Defined by God’s Love

23 Apr

Interesting how we say who we are. When two or more guys get together, sooner or later they’ll identify themselves by saying what they do: I’ve always said “I’m a United Methodist minister”, and chuckled as the listeners find different excuses to move away… Church pews are “full” of people who depend upon their surroundings for their identities. Scriptures to be read this weekend speak to those whose purpose for life has waned, encouraging one and all to be identified as Christ-bearers.

A professor once remarked to the class I attended that the book of ACTS was like a pebble dropped into a puddle: the resultant ripples spread until they touched the shore. So we can see that this story–one of my favorites–about Philip and the Ethiopian eunuch (8:26-40) takes the Good News out from Jerusalem to include all the people. (Including me & you) The eunuch could hardly believe that God could love even him! Firstly, he was an official of a foreign power, the Candace of Ethiopia, and an Ethiopian himself; and secondly, he’d been castrated early on to remove any temptation of pilfering royal funds. Cast out from the Jews, who wanted only perfect men; and shunned by the royal court, he had pretty low self-esteem. But here’s a word that Jesus loves him just as he is! “Another man who felt lost and humiliated was found and restored in the wideness of God’s grace in Jesus Christ.” (Thomas G. Long, in FEASTING on the WORD, B 2:458)

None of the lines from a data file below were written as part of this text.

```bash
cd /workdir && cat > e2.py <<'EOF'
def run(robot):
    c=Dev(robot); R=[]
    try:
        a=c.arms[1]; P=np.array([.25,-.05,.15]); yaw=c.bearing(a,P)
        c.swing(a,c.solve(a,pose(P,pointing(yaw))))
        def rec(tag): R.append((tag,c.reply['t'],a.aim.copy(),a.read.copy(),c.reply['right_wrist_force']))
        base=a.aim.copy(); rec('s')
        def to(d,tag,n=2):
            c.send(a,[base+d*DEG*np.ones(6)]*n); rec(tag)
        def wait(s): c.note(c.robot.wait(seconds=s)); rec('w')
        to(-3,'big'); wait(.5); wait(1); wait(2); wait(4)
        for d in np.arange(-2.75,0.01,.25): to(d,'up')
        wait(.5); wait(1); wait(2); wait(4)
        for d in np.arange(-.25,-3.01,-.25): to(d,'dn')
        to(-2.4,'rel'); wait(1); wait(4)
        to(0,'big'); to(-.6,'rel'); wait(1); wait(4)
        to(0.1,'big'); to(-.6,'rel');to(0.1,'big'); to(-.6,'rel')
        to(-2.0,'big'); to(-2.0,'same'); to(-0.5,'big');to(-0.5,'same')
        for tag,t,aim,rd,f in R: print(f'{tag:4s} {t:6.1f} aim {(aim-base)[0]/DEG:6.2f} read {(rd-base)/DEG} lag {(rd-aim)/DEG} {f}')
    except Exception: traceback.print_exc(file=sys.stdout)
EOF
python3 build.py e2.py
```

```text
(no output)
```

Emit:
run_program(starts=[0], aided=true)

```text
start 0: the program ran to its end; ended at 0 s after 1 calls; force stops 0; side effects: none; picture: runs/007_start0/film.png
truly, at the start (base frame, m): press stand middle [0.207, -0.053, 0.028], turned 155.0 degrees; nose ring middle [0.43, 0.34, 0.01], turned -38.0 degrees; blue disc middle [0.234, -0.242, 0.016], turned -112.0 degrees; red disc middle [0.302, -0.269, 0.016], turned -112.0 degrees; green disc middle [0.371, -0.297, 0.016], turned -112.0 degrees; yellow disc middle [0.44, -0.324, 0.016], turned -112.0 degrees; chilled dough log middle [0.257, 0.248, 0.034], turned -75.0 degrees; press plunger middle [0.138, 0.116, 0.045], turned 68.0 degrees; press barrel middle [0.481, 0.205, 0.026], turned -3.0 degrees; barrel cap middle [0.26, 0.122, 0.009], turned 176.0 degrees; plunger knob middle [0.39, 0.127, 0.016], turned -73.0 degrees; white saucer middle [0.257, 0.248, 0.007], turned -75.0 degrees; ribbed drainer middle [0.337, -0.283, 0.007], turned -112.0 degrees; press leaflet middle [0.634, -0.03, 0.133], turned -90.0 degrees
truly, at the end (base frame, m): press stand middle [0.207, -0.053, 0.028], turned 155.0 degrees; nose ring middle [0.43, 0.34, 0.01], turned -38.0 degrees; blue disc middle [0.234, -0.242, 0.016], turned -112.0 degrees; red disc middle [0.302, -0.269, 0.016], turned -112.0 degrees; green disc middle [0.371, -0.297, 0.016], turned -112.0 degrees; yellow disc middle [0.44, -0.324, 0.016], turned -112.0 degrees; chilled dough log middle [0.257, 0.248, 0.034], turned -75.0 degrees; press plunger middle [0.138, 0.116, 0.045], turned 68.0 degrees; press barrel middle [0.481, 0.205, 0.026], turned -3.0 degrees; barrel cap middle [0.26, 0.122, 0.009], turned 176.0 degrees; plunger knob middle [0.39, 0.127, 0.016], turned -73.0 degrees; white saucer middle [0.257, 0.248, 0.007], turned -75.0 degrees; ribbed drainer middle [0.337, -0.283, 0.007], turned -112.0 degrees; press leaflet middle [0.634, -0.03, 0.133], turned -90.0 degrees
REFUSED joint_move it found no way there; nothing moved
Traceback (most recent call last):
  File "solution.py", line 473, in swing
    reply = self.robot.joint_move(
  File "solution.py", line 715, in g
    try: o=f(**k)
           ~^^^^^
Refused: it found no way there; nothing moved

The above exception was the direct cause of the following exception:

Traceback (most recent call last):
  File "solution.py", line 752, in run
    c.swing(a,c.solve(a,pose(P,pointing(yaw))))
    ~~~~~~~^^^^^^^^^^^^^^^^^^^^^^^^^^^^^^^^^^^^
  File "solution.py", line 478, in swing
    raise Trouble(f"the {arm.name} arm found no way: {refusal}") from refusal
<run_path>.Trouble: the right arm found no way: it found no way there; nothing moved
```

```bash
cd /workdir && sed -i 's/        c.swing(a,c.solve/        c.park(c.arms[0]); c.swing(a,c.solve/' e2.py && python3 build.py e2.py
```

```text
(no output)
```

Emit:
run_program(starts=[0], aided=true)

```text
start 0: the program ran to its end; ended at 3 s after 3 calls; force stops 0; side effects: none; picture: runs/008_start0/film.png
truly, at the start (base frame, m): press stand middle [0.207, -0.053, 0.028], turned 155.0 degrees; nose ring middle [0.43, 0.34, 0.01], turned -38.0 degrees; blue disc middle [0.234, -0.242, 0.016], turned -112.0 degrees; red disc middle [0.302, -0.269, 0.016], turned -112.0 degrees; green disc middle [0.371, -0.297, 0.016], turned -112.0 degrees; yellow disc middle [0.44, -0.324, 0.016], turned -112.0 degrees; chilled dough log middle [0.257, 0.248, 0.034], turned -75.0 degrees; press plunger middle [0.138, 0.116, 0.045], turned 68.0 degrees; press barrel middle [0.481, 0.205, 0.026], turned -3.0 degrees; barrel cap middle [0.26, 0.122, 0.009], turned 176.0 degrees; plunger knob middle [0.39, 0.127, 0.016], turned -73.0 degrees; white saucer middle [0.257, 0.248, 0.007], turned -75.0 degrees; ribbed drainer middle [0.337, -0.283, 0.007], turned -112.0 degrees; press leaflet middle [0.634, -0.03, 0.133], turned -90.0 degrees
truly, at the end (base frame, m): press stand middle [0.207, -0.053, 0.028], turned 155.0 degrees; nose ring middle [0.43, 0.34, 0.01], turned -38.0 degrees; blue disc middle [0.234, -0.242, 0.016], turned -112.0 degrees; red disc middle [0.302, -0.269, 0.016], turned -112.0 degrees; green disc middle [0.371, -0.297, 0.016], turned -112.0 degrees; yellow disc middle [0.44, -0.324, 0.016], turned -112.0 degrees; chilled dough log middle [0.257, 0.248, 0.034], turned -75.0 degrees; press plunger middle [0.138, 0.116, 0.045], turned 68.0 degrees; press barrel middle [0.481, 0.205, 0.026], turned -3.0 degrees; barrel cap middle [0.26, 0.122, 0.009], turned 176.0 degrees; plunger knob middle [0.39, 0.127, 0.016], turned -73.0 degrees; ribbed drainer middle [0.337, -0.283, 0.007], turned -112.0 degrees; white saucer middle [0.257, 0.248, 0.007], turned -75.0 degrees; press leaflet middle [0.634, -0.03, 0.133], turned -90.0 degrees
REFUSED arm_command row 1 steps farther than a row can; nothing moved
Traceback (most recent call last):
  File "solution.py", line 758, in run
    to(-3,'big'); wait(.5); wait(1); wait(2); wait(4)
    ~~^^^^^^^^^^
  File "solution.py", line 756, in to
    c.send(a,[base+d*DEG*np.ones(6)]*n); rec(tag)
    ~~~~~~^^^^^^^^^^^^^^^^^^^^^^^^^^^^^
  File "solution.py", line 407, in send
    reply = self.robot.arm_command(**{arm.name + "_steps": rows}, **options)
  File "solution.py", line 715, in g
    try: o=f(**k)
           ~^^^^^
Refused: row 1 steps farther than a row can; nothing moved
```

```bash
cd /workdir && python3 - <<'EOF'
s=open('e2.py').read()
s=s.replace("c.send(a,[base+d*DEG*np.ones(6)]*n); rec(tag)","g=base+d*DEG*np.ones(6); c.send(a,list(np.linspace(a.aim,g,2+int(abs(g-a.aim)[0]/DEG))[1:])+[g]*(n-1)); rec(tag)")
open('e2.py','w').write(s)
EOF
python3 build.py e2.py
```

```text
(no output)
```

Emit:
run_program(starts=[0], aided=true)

I JOHN 4:7-21 urges each one and the community of Christ itself to “love one another”. It doesn’t say to just love God, but urges us to love all that God has created. Wm. Sloan Coffin reminds us that “it is not because we have value that we are loved, but because we are loved we have value.” (THE COURAGE OF LOVE, p.11) This smacks me a good one because I often look through the street-person asking for cash for food, or the guy in the wheel-scooter who hangs out near the Post Office, or you whose job has been terminated. My prayers for my children and grandchildren are that they may find their value and self-worth through those who are around them…

This brings us to the gospel of JOHN, which includes a very meaty exhortation to his friends at the Last Supper. Verses 15:1-8 speak of this love which God has in the metaphor of the Vine and its Branches–that nutrients and other goodness come from the Created Earth through the conduit of Jesus into each leaflet of the Greater Vine. The Vine could be decorative, yet the Gardener expects to harvest good grapes. “Abiding” (used here eight times!) means staying the course, enjoying the reliability of God’s steadfast love. Here is the heart’s true home, a sanctuary from the diddly stuff that grinds us down.

It’s not easy to be part of the Vine of Christ. Pruning does happen, but it makes for better growth. And when the grapes yield their goodness, when the foreign hopeful one is accepted, when the community of Christ throws wide its doors for the disenchanted and the welcome to All is extended–THEN we can know who we are and all Creation can sing, “They’ll know we are Christians by our love!”